Santa Barbara hotel project.
The Santa Barbara Planning Commission wants the 250-room hotel project proposed for 101 Garden St. to include housing. Credit: Cearnal Collective rendering

No housing, no hotel.

The Santa Barbara Planning Commission gave little support this week to a proposed 250-room hotel at 101 Garden St. because it did not include housing.

“What is clear is that there is no specific benefit to the community, to the residents, to the people who really live here, and that’s of grave concern to me,” Planning Commissioner Devon Wardlow said. “I have real concerns about this project.”

The Wright family has proposed merging six lots to build 250 hotel rooms, along with a library, a bar, a lounge, a 208-square-foot market, a media salon, meeting rooms, a living room, a breakfast area, outdoor seating areas with a spa, a courtyard with a pool and a spa, a fitness room, and a 7,500-square-foot roof deck.

The project also includes 267 vehicle parking spaces, 46 bicycle parking spaces and eight bicycle rental parking spaces for guests.

The project has been in the works since at least 2008, when the Wright family proposed 91 residential condominiums, of which 20 would be affordable, but they withdrew that project because they discovered it would not be profitable.

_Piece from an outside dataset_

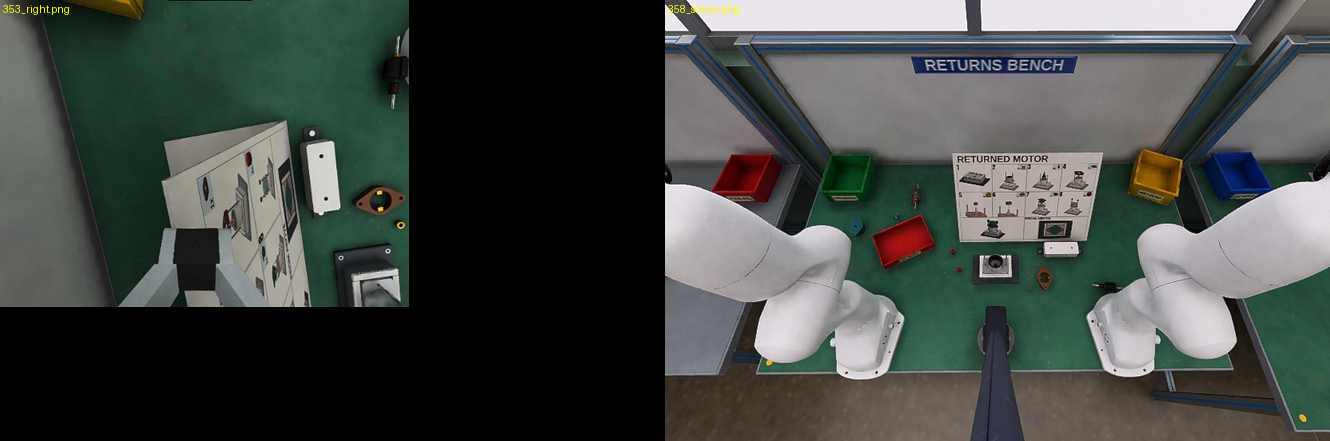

Then, in 2019, a new hotel project went before the Planning Commission and received mostly favorable comments during a concept review.

The city approved a Cabrillo Plaza Specific Plan in 1983, which allowed for both hotel and housing uses.

The commissioners, however, stressed that things have changed.

“In 2019, the world was a different place,” Wardlow said. “Things are very different. So the idea that in 2019, the Planning Commission sat here and said this use was OK, I think that after COVID, given the massive housing crisis that we are in, we are in a different place today.”

Sean Gilbert, representing the developer, said the plan was to build a hotel and that reducing units and adding housing could be problematic.

“If we were to walk away from this as a 250-key hotel, even if you came to us and said we want a hotel, but we want 200 hotel rooms and 50 affordable housing, I can tell you the deal will probably fall apart,” Gilbert said.

The project’s architect, Brian Cearnal of the Cearnal Collective, displayed a rare moment of public frustration with the commissioners over their lack of support for the hotel project.

“If an applicant can’t rely on a specific plan, then what the hell are we asking specific plans for?” said Cearnal, one of Santa Barbara’s most prominent architects.

He noted that the Wright family donated land so that Garden Street could extend from Yanonali Street to the Cabrillo Boulevard, a contribution that in today’s dollars would equate to $10.8 million.

Cearnal was offended by the suggestion that the developers do a “housing analysis” to see how 250 hotels impact the housing crisis in Santa Barbara.

“I don’t know how we do a housing analysis,” Cearnal said. “How the heck do I determine what 250 hotel rooms, what that impact is on the housing stock of Santa Barbara? You tell me. Who’s going to do that, and how long do you think that is going to take, and how much do you think that is going to cost?”

Cearnal said that with the instability of banks, it isn’t even clear whether Gilbert can get financing for the project right now. Delays would only worsen the situation.

Gilbert said “the uncertainty would kill this deal.”

Wardlow and other commissioners pushed Gilbert to consider, at a minimum, employee housing, open up the proposed market to the community. Later in the meeting, he indicated employee housing was worth considering, as well as donating to a housing fund.

Site of Santa Barbara hotel project.
Story poles show the site and proposed height of the hotel project in Santa Barbara. Credit: Joshua Molina / Noozhawk photo

Rather than an outright denial, the commissioners voted 6-0 to “continue” the project, to give the developers time to study employee housing, do outreach to the neighborhood, and work with existing tenants on the site. Cearnal indicated that any employee housing would have to go on a third story, which would increase the height of the building about 45 feet.

The developers plan to return to the commission in about 60 days.

Planning Commissioner Sheila Lodge said she was “conflicted” about the situation.

“There’s no way it’s not going to have an adverse effect on the housing situation,” Lodge said. “

But she added that the specific plan allows for a hotel and the understanding in the early 1980s was that the Wright family could build a hotel at the site.

“It doesn’t seem quite right to say at this point, ‘Sorry,'” Lodge said.